11 September 2015

Changing minds, changing font capitalization

I chickened out. A friend of mine shared the following on his Facebook wall yesterday:

Greta Van Susteren
This is so messed up! I know you are not a terrorist...
Why is President Obama hiding the Iran deal from honest American citizens? Watch my 'Off the Record' commentary and SHARE this post if you think the Iran deal should be posted on WhiteHouse.gov!
Like · Comment · Share · September 9 · Edited

A dispute that I will brazenly label "foolish" ensued between my friend and an Iran Deal supporter. Their discourse began with non-annotated links to items such as Huffington Post articles and Fox News clips, jumped into one-liners about the Constitution and opposing parties' deplorable uses of filibusters, and somehow dragged in Rush Limbaugh talk radio, the lock-step thinking of Democrats, and (inevitably?) Dick Cheney. Both my friend and his online friend seemed to sincerely deem their argumentation sequitur and indisputable. They believed also there was valuable cause to argue their sides with each other over social media.

"Duty Calls" by Randall Munroe, of course.

I cannot diagnose their intended goals: changing the other person's mind, opening their own minds to better understand where the other person in coming from, being "heard," venting? Whatever their reasons, the exchange struck me as neither fruitful in its conclusion, helpful in its execution, nor well-planned in its initiation.

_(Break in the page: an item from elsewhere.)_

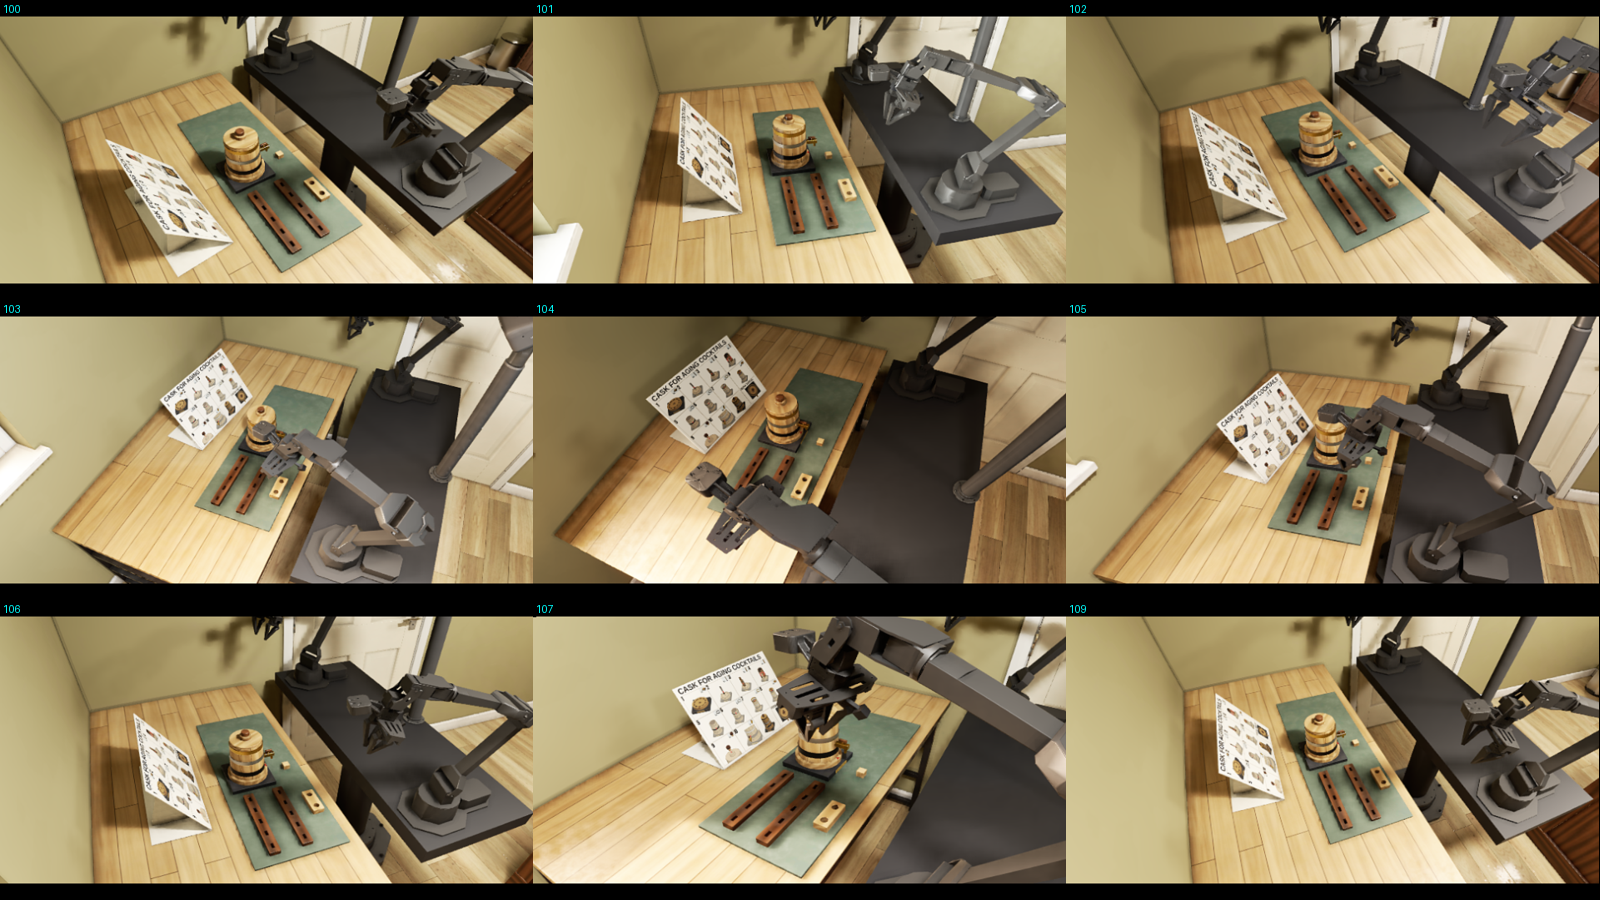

As it now sounds unarguable that I am a lurking judgmental jerk who looks down on the political glossings of her own friends, I should admit what I did next. I began typing a response that, without doubt, would so perfectly elucidate the primary issue and confute all misunderstandings that I would lay the entire issue to rest for my friend, his friend, and every Facebook reader who happened by this thread. Until the end of time. Such would be the coherent, objective rationality of my written remark that it would forever stand as the quarrel-quashing fifteenth reply in a previously two-person thread on a wall that wasn't mine. Sure, my comment wasn't bound to straighten out the misconceptions of every voter in the country-- I'm not as impracticably self-regarding and airy-fairy as all that! I was merely going to solve the debate for all reasonable human beings who read this particular thread to its cumbersome final comment on a Thursday night on Facebook.

[Edit 9/25: Saw this online today. Had to include it.]

My thumbs were working at the redline. Three sentences in to my comprehensible exegesis on the July 14th Joint Comprehensive Plan of Action and its relationship to the Road-map between the IAEA and Iran, recently styled as "secret side deals," I made the cautionary decision to continue my typing in a separate app, thus removing my unfinished text from the nearly live comment box lest I prematurely tap the inviting "Post" button and accidentally reveal my partially formed, incomplete ramblings to the universe.

This was an ace move. It turned out to be the first nudge toward the most ingenious (only ingenious?) thing I did all night. After rereads, the inclusion of clarifying parenthetical, spellchecks (Internet debaters know that an online misspelling eternally invalidates all otherwise logical propositions.), incorporation of reputable links to historical references, political analysis that admirably restrained from being partisan, and attentive recognition to both sides for being equally ostensibly correct despite being so very, very wrong, ... I long-pressed on my mobile screen, tapped the "Select All" icon, and grabbed my entire comment into the clipboard. Upon returning to the Facebook app, I was pleased that no opinions had been posted during my absence, as unexpected additions would surely require further elaborated debunking from my all-wise, ever-accurate viewpoint. Sitting pretty at twenty-minutes in the writing, my comment was already laden with impedimenta. Necessary impedimenta, mind you, but still... it was longer than I had intended.

The fateful moment came when I pasted the tome into the humble comment box, which instantly expanded to accommodate my prolix explainer. The scroll bar shrunk so entirely that I could not find to grab it! The act of swiping through the displayed lines wore on my finger and my mind, like a new user who is trying to reach the end of an Adobe agreement just so that the little agree button will activate!

It was more than long. It was TL;DR. I privately disdain the TL;DRness of such unpardonably lumbering social media comments. For goodness sake, people, if you like your own writing so much, why don't you get a blog?

And that was the end of that. However undeniably persuasive and evenhanded my comment certainly was, it was also unforgivably long-winded. I deleted it. I sighed for mono no aware. Then I lightheartedly disregarded all similitude between my and my friend's approach to Internet political squabbling. I mean, Internet political discussion.

There was one and only very fortunate difference between my actions this around time and anyone else's during instances when they initiate or get drawn into such high-minded contretemps:


Success!

The silliness of it all struck me this morning, when a synced electronic device opened up to reveal the unpublished opus, helpfully and automatically saved in the Cloud of Unforgetting. Thanks, Cloud. From now on, I'll try to remember too.